Motivation depends on culture: the art of choosing

You might ask what could be the connection between motivation and choosing? Let me go even one step further: In an international working environment how do you make sure that all employees are fully motivated, especially considering that the cultural environment directly influences the preferred leadership style?
Sheena Iyengar in her new book “The Art of Choosing” provides example after example that our choices aren’t always impulsive or isolated, but are often influenced by years of preference building. For years Sheena Iyengar has focused her research on the topic of choosing (she is actually a teacher at Columbia Business School on topics like global leadership and creativity). The general view is that having choices is a good thing, but is it actually true across cultures?
In her book Ms. Iyengar uses scientific evidence to explain the complex calculus that goes into our everyday choices and then goes on to show the preference for having choices or contrary having a given setting strongly depends on the cultural upbringing. One of her example involved college students: When Iyengar asked Japanese and American college students to record all the choices they made during a day, the Americans included things like brushing their teeth and hitting the snooze button. On the other hand the Japanese counterparts did not perceive those actions as a choice.
Another example showed how two ethnic groups of school children reacted on being given choices. The Anglo kids solved the most anagrams and played the longest, when they could pick their own puzzles and markers, while the Asian children did their best when they thought they were following their mothers’ wishes. To the Anglo children, their mothers’ instructions felt like bossy constraints. The Asians by contrast defined their own identities largely by their relationship with their mothers. Their preferences and their mothers’ wishes, Iyengar writes, “were practically one and the same.” Doing what they thought their mothers wanted was their first choice.
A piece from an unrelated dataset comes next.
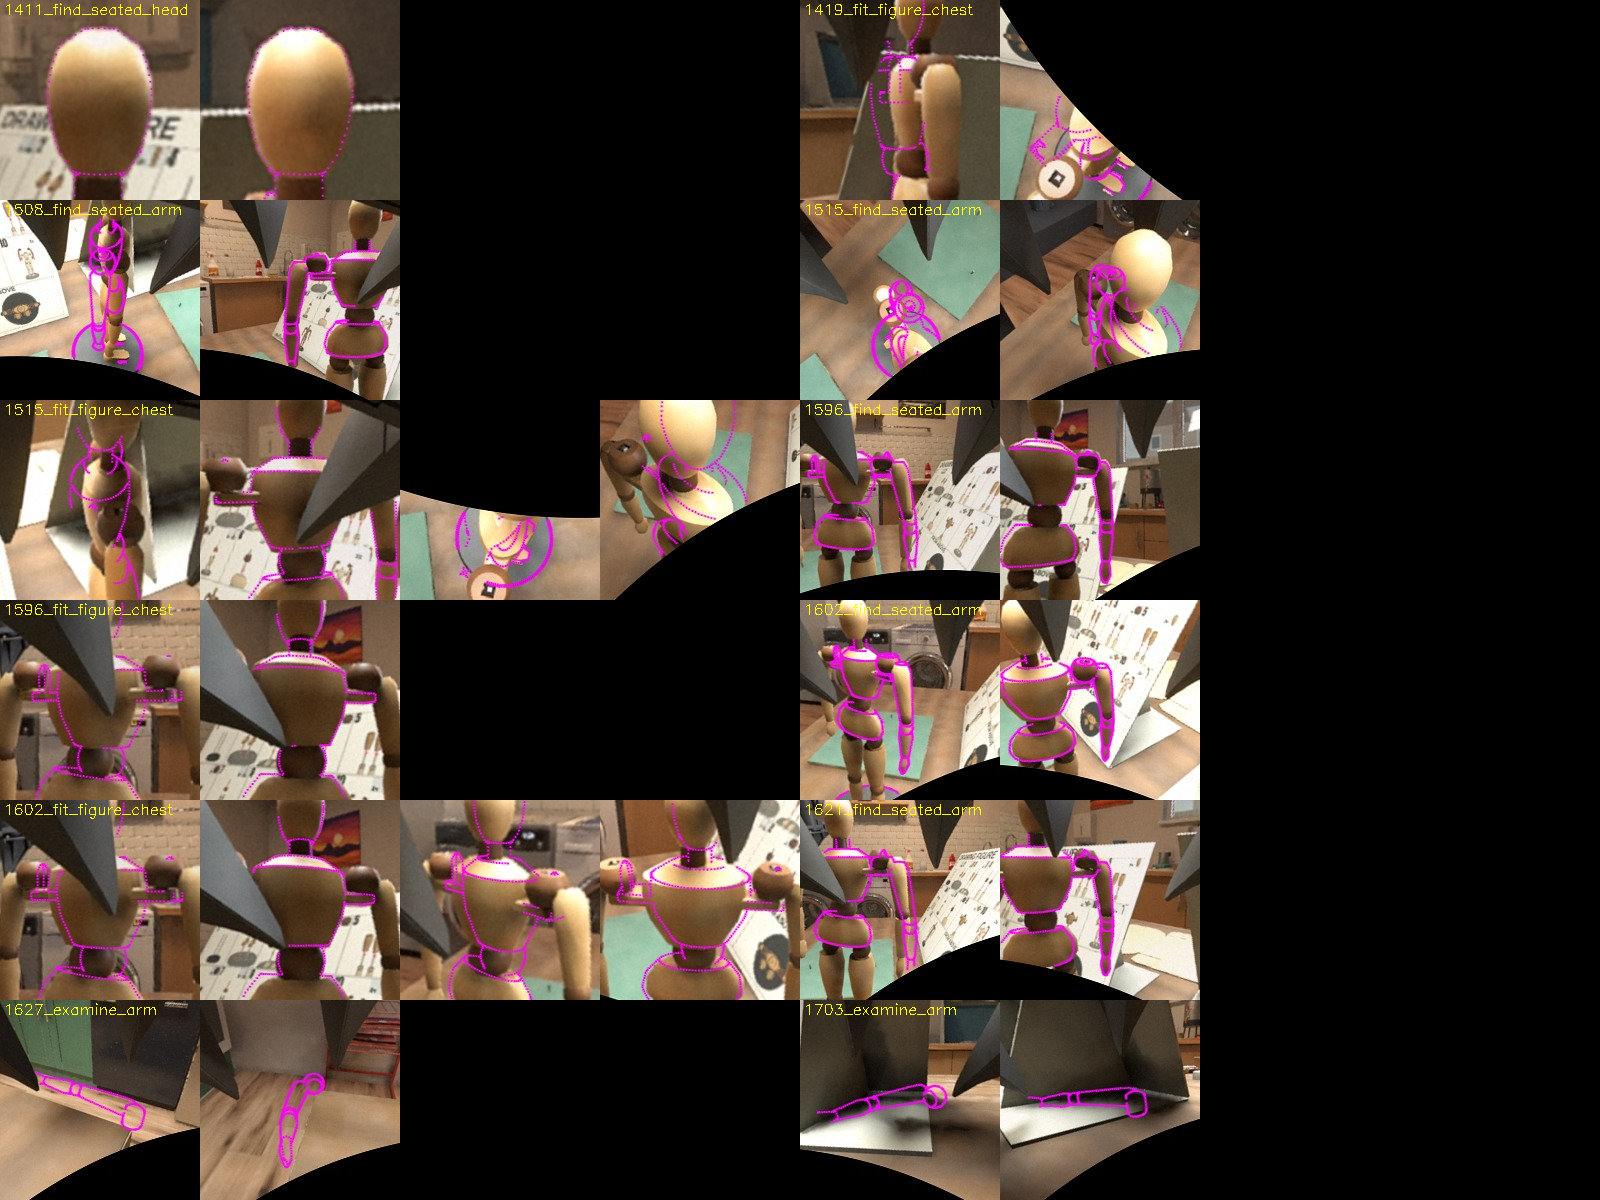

As a last step let me connect then the examples above with a real business world example: Sealed Air Corporation (bubble wrap) experienced a high rise in motivation at their pilot site with the change from assembly line structure to small teams. Then when moving on to a more Asian employee based site, the whole concept of freedom of choices at work was met with a highly decreased output, while motivation completely crashed. Only with the introduction of guidelines the motivation soared again.